The income of businesses operating at the Qatar Science and Technology Park (QSTP) is exempt from tax. However, such busi­nesses must file annual tax returns, together with audited finan­cial statements, with the PRTD. QSTP-registered entities must also withhold tax if applicable.

Activities that may be carried out at the QSTP include the follow­ing:

  • Research and development of new products
  • Technology development and development of new processes
  • Low-volume, high-value-added specialist manufacturing
  • Technology-related consulting services, technology training and promotion of academic developments in the technology fields
  • Incubating new businesses with advanced learning

To support financing and investment activities carried on by QFC entities, the QFC tax regulations provide for the establishment of tax-exempt vehicles. A QFC entity that is one of the following exempt vehicles may elect for special tax-exempt status:

  • Registered Fund (QFC Scheme or a Private Placement Scheme)
  • Special Investment Fund (permitted activities are private equity investments, venture capital investments, investments in prop­erty and investments on behalf of a single family)
  • Special Funding Company (includes holding company and special-purpose company)
  • Alternative Risk Vehicle
  • Charity

In addition, a newly registered and incorporated QFC company may be able to claim reimbursement in the form of a tax credit with respect to tax losses incurred in the first two accounting pe­riods, subject to meeting all criteria. If a QFC company receives a reimbursement of tax losses, it is automatically precluded for the following three accounting periods from electing special ex­emption status or the concessionary 0% tax rate.

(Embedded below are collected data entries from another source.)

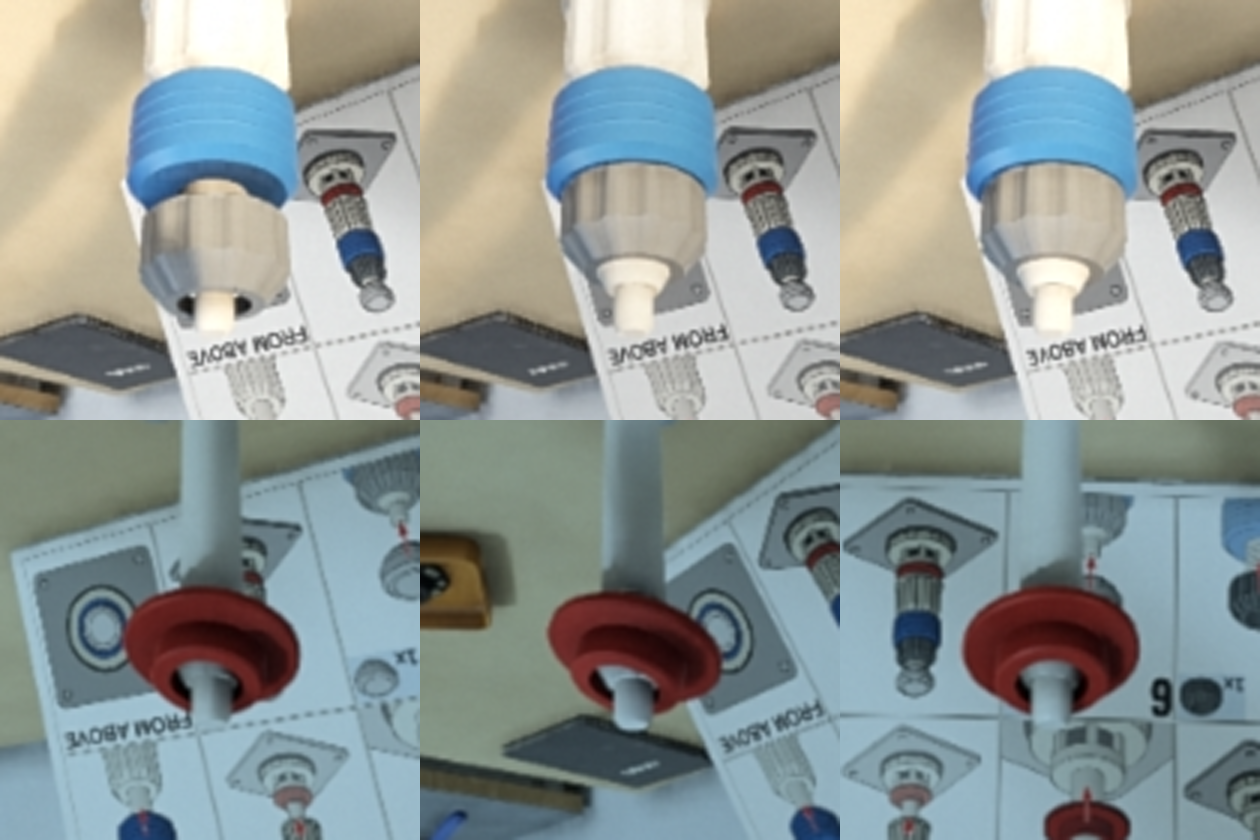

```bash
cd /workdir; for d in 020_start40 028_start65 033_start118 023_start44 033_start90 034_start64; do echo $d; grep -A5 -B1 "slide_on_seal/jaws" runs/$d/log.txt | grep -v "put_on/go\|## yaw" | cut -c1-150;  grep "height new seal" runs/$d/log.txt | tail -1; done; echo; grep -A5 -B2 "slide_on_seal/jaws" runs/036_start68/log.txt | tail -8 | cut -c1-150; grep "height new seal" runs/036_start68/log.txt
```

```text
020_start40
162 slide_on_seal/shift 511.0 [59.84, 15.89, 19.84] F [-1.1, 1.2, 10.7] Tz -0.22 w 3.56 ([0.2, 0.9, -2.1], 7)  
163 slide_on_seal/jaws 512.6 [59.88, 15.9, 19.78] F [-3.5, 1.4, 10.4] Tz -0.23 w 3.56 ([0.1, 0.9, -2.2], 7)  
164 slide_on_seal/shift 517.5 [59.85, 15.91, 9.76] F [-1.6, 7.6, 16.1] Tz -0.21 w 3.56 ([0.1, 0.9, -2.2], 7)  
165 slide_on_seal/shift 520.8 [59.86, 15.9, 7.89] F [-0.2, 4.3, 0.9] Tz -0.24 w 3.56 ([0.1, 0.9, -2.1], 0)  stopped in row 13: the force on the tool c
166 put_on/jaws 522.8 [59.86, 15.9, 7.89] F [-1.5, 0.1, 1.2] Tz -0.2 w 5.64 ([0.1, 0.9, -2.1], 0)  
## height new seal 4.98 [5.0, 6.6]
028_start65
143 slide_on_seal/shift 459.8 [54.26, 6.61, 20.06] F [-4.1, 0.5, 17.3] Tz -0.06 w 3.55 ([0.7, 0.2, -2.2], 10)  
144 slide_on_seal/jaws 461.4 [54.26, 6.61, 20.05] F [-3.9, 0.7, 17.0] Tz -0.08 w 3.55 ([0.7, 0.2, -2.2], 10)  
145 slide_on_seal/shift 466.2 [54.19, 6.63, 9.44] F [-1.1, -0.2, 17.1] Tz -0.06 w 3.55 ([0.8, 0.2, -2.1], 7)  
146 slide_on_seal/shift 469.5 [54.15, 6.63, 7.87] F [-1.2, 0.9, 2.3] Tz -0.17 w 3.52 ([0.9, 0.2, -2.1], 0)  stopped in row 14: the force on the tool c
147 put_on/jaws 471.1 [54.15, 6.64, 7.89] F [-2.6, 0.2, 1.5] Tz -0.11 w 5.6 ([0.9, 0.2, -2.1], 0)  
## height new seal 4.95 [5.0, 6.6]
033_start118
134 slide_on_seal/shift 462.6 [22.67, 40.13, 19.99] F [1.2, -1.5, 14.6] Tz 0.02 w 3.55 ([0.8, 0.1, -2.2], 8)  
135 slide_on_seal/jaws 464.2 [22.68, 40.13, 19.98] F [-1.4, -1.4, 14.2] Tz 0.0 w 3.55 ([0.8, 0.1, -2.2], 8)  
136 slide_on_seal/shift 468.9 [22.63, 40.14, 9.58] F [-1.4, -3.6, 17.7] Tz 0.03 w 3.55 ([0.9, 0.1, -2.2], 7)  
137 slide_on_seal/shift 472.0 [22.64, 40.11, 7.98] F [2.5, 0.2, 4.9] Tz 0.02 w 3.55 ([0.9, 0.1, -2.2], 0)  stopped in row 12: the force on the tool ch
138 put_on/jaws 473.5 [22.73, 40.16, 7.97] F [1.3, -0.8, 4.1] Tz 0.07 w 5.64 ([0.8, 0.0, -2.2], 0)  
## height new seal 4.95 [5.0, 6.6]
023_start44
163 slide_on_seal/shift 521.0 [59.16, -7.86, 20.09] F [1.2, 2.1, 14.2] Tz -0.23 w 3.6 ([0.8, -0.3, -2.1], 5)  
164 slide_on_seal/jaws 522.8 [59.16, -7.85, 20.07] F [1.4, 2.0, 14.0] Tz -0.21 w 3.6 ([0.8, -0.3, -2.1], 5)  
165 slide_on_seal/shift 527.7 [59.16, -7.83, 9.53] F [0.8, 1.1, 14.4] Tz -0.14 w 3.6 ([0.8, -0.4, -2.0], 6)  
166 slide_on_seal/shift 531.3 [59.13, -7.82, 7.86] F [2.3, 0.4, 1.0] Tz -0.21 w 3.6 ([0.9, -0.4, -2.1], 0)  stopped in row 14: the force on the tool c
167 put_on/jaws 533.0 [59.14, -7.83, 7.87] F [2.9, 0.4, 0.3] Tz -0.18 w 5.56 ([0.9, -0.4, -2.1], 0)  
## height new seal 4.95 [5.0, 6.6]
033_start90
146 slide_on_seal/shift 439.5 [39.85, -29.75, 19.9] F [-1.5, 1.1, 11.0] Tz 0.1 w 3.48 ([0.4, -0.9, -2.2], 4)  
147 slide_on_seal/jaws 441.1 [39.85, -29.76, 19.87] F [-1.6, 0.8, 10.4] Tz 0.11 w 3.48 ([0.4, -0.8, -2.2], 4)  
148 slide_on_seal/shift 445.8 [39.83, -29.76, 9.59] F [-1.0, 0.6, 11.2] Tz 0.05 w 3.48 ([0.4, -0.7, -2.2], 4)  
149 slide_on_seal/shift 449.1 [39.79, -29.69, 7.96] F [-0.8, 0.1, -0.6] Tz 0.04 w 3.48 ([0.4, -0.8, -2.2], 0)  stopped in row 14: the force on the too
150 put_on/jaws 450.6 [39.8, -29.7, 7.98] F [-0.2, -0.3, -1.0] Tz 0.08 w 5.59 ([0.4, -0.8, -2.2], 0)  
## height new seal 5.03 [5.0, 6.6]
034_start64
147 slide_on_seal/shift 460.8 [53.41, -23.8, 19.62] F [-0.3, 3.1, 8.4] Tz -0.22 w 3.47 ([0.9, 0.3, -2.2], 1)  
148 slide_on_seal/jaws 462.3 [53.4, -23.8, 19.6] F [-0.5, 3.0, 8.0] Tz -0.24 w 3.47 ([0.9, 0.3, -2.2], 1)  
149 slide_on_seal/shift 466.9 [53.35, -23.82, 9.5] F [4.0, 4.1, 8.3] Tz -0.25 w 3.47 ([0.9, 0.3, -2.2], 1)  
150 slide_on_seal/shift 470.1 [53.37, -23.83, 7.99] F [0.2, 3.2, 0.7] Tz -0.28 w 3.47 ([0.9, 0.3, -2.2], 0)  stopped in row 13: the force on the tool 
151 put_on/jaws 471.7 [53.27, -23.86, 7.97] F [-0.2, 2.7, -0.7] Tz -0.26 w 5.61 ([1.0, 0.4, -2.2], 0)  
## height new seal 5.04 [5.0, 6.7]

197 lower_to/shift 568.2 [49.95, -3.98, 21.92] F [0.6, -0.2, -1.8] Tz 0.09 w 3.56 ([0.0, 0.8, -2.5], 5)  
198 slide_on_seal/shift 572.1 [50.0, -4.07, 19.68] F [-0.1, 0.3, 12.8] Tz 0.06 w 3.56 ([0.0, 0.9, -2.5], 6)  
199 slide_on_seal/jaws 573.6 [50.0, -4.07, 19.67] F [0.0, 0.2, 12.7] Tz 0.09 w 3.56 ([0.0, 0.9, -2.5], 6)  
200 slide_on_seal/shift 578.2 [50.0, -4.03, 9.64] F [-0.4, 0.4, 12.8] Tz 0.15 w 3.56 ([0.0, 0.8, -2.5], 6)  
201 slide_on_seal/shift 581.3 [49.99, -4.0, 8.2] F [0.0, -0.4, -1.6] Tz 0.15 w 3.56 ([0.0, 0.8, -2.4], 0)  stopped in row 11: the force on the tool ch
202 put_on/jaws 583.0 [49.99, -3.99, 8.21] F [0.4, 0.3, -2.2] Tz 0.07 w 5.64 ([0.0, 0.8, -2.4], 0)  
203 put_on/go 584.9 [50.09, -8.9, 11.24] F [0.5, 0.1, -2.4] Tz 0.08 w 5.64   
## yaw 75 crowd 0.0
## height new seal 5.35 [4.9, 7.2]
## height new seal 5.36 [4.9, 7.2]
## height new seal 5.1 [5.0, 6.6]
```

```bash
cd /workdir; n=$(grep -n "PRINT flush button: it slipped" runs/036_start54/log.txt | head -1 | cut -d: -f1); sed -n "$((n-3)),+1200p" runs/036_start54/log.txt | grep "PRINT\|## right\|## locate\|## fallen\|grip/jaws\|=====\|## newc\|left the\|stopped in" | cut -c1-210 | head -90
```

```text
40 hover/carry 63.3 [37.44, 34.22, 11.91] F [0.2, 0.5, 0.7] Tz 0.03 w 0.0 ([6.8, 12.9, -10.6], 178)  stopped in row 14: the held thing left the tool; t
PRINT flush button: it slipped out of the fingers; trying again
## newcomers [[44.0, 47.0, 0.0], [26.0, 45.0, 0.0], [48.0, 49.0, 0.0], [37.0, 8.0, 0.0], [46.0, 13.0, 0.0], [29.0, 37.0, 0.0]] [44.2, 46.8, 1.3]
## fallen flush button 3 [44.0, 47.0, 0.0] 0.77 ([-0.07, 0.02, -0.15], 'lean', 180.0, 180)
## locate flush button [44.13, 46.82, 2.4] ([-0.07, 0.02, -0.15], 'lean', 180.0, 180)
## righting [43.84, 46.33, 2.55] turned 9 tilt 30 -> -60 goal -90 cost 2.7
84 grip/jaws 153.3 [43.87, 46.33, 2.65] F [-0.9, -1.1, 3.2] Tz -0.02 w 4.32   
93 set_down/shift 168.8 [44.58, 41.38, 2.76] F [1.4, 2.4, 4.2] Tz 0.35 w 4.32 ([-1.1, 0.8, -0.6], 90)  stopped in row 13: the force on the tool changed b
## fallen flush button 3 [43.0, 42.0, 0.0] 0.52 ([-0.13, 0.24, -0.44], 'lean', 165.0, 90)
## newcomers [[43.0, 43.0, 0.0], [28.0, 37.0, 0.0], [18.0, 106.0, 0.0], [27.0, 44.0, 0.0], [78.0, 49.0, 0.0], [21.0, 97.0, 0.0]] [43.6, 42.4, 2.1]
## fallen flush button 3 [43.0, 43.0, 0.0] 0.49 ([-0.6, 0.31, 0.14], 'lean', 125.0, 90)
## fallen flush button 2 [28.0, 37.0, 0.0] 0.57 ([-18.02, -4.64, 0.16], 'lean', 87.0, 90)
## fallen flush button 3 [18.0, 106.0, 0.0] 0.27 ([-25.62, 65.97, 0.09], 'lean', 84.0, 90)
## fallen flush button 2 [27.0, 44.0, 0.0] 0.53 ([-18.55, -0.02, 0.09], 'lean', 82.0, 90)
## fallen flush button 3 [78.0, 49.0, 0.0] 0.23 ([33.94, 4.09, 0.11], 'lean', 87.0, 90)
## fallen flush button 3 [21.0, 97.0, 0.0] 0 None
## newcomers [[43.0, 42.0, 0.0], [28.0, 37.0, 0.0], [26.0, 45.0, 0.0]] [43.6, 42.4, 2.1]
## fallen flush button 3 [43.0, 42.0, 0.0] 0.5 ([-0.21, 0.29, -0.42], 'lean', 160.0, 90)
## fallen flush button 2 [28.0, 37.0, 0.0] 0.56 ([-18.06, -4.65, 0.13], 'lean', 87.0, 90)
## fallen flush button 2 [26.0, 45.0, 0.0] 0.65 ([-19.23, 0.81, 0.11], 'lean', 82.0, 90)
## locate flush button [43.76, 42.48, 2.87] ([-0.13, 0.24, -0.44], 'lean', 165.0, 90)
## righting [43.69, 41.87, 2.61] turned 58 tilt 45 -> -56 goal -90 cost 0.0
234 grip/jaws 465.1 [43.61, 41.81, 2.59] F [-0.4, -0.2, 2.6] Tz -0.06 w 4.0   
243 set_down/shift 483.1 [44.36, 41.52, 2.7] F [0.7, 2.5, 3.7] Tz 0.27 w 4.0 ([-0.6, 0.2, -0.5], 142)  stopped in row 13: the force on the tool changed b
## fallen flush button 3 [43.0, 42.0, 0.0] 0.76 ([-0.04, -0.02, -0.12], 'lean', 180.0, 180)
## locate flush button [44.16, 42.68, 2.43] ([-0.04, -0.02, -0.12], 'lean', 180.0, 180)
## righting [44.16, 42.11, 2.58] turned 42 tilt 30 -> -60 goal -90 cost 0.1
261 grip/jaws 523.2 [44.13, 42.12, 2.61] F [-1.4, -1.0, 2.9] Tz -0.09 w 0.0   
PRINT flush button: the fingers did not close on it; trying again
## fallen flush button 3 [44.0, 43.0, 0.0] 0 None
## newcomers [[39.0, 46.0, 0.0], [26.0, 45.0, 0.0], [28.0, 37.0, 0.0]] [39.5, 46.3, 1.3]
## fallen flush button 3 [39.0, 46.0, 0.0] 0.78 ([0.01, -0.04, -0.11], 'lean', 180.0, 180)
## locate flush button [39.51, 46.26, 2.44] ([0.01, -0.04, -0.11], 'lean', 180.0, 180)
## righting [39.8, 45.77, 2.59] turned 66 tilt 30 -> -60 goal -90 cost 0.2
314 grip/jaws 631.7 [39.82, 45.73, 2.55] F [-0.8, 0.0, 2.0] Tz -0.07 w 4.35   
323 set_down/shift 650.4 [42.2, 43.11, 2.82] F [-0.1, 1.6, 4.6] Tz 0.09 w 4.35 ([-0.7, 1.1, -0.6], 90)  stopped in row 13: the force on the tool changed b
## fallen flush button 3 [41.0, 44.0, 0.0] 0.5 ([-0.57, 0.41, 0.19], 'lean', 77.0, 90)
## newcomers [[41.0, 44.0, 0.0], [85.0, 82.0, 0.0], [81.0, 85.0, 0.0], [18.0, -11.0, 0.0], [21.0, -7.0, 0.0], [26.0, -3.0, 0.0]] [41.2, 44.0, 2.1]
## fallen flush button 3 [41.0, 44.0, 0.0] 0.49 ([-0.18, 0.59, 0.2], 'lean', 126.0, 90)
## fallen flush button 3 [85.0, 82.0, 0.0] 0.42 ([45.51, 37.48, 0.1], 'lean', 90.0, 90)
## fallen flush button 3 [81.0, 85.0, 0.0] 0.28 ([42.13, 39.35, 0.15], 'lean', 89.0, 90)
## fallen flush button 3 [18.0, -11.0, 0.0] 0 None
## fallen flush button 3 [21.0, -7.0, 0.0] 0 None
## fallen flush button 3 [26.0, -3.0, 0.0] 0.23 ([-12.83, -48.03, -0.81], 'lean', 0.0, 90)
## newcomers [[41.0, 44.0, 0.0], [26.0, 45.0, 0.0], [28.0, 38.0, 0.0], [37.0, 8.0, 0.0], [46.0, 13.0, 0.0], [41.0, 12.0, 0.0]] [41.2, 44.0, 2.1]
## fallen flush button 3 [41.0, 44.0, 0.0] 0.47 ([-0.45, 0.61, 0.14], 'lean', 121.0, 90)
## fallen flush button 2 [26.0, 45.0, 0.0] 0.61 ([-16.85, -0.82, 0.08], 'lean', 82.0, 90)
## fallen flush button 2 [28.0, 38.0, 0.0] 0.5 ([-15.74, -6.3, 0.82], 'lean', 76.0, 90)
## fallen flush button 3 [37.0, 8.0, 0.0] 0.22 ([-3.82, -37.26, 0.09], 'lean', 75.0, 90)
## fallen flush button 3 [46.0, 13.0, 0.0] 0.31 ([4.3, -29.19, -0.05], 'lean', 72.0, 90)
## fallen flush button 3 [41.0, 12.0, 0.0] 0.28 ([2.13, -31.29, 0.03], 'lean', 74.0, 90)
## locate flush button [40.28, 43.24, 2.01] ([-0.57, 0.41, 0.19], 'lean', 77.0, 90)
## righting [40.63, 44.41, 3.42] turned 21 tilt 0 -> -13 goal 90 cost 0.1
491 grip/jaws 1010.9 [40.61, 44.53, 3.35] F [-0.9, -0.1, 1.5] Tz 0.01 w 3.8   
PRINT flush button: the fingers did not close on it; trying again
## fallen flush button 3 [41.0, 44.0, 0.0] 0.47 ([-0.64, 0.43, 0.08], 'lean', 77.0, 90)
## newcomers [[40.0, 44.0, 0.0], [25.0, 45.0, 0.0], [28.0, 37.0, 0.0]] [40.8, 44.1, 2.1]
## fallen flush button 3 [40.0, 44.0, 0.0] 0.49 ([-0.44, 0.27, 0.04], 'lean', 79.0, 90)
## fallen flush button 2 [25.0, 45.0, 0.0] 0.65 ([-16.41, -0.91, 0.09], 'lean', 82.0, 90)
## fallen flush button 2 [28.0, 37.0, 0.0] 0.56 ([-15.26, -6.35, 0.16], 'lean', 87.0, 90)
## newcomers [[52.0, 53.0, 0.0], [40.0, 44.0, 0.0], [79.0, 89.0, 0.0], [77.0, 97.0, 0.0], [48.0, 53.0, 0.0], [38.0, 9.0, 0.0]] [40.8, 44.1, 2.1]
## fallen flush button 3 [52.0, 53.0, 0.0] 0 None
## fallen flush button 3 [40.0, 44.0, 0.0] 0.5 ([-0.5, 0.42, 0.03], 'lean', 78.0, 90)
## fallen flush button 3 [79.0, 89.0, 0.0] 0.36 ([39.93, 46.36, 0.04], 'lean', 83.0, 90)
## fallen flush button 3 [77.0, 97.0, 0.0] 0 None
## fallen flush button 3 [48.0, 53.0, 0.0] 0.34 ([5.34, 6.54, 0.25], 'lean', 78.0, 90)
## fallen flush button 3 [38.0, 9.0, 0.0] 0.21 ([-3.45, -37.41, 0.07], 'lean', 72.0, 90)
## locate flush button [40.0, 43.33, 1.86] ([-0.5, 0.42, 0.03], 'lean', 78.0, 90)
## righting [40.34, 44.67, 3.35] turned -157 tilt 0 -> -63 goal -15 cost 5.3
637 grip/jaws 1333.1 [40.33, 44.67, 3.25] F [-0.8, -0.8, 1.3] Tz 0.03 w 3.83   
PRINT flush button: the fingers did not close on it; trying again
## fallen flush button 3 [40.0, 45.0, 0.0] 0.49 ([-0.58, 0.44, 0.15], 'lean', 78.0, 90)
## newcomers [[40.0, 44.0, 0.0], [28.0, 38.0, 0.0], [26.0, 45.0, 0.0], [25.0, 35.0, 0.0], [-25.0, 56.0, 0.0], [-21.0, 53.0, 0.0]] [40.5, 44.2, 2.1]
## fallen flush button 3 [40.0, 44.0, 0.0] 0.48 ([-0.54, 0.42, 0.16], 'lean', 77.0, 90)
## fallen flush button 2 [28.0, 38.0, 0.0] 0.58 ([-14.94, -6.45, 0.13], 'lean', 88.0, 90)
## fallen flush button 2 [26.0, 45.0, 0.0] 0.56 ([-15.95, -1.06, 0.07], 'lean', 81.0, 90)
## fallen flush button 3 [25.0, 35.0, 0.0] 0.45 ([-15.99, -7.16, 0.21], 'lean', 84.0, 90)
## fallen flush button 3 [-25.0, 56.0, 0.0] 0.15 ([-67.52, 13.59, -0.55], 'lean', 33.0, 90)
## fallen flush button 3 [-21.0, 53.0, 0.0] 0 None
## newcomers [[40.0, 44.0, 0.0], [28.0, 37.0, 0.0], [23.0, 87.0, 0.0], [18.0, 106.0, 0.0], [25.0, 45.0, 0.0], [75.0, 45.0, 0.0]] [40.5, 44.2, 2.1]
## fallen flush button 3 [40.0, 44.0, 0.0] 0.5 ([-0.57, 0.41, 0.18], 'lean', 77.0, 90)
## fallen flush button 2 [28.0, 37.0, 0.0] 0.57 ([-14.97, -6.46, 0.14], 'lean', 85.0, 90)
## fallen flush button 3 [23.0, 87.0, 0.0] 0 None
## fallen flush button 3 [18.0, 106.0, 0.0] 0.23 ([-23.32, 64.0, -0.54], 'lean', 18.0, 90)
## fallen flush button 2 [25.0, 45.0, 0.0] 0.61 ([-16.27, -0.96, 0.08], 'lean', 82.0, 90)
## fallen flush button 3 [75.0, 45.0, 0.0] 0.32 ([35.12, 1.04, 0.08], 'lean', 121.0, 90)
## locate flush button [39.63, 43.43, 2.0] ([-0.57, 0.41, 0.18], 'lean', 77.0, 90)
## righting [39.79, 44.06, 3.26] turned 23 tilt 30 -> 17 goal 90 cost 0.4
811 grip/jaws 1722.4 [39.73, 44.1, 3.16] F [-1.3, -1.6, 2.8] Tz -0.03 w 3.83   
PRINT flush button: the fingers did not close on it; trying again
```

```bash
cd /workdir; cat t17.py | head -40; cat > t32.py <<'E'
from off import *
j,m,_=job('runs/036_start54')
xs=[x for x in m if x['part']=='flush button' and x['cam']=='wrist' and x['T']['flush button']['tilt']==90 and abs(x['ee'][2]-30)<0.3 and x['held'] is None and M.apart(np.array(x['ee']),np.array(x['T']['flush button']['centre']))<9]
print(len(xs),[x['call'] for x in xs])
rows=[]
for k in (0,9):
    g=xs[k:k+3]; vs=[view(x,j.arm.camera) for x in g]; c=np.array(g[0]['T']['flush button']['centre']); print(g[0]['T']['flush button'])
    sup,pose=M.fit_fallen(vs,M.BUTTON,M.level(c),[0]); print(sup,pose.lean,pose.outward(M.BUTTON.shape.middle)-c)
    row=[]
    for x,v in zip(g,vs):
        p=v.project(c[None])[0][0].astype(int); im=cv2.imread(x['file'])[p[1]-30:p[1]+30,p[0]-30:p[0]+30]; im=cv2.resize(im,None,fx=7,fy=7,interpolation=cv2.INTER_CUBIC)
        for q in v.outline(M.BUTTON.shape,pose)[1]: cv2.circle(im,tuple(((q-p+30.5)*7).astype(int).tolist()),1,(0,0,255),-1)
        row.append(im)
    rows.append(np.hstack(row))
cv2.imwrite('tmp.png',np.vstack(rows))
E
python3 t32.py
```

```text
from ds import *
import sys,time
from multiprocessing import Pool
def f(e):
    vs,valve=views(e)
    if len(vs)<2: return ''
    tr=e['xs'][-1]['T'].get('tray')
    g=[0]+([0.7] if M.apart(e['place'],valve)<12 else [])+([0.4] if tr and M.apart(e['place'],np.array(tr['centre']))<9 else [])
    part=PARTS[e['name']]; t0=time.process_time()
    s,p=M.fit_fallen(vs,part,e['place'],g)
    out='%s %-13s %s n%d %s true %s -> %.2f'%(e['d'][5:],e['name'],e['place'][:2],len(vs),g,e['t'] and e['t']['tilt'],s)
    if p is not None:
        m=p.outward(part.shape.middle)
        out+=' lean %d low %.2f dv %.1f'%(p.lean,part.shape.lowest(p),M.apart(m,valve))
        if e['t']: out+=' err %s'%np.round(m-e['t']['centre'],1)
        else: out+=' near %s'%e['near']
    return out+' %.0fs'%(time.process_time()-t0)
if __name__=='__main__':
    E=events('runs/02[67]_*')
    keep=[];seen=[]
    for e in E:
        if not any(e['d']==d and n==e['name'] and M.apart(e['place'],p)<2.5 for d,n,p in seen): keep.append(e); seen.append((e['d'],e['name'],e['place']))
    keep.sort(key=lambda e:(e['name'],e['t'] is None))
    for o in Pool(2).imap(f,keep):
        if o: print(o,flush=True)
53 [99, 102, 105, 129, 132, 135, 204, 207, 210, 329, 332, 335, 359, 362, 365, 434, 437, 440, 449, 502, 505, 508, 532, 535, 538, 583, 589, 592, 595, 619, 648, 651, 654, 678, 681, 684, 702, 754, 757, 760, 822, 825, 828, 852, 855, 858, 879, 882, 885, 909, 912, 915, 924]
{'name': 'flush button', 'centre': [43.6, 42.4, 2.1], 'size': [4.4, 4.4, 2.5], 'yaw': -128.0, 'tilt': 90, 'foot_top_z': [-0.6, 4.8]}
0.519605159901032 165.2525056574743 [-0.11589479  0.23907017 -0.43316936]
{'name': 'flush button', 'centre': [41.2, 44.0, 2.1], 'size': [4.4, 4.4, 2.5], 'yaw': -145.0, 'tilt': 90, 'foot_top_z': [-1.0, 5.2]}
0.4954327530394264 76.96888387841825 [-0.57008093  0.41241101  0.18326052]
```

Capital gains. Capital gains are aggregated with other income and are subject to tax at the regular corporate income tax rate. The sale by nonresidents of shares in Qatar tax resident companies is tax­able at a rate of 10%. However, the sale of shares in listed compa­nies is exempt from tax.

Administration. Within 30 days after beginning a taxable activity in Qatar or registering with the Ministry of Business and Trade, a taxpayer must register with the PRTD and obtain a tax card.

The tax year runs from 1 January to 31 December, and a taxpayer must use this accounting period unless approval is obtained for a different year-end. Approval to use an alternative accounting peri­od is granted in exceptional cases only.

In general, all companies, including tax-exempt companies (see Corporate income tax), must file tax declarations within four months after the end of the accounting period. The due date may be extended at the discretion of the PRTD, but the length of the extension may not exceed four months.

Audited financial statements must be submitted together with the tax declaration if any of the following circumstances exist:

  • The capital of the taxpayer exceeds QAR100,000.
  • The taxpayer’s total taxable income exceeds QAR100,000.
  • The head office of the taxpayer is located outside Qatar.

The tax declaration must be certified by an accountant in practice in Qatar who is registered with the Ministry of Economy and Finance. If this requirement is not satisfied, the PRTD rejects the tax declaration. The tax declaration and supporting audited finan­cial statements must be denominated in Qatari riyals.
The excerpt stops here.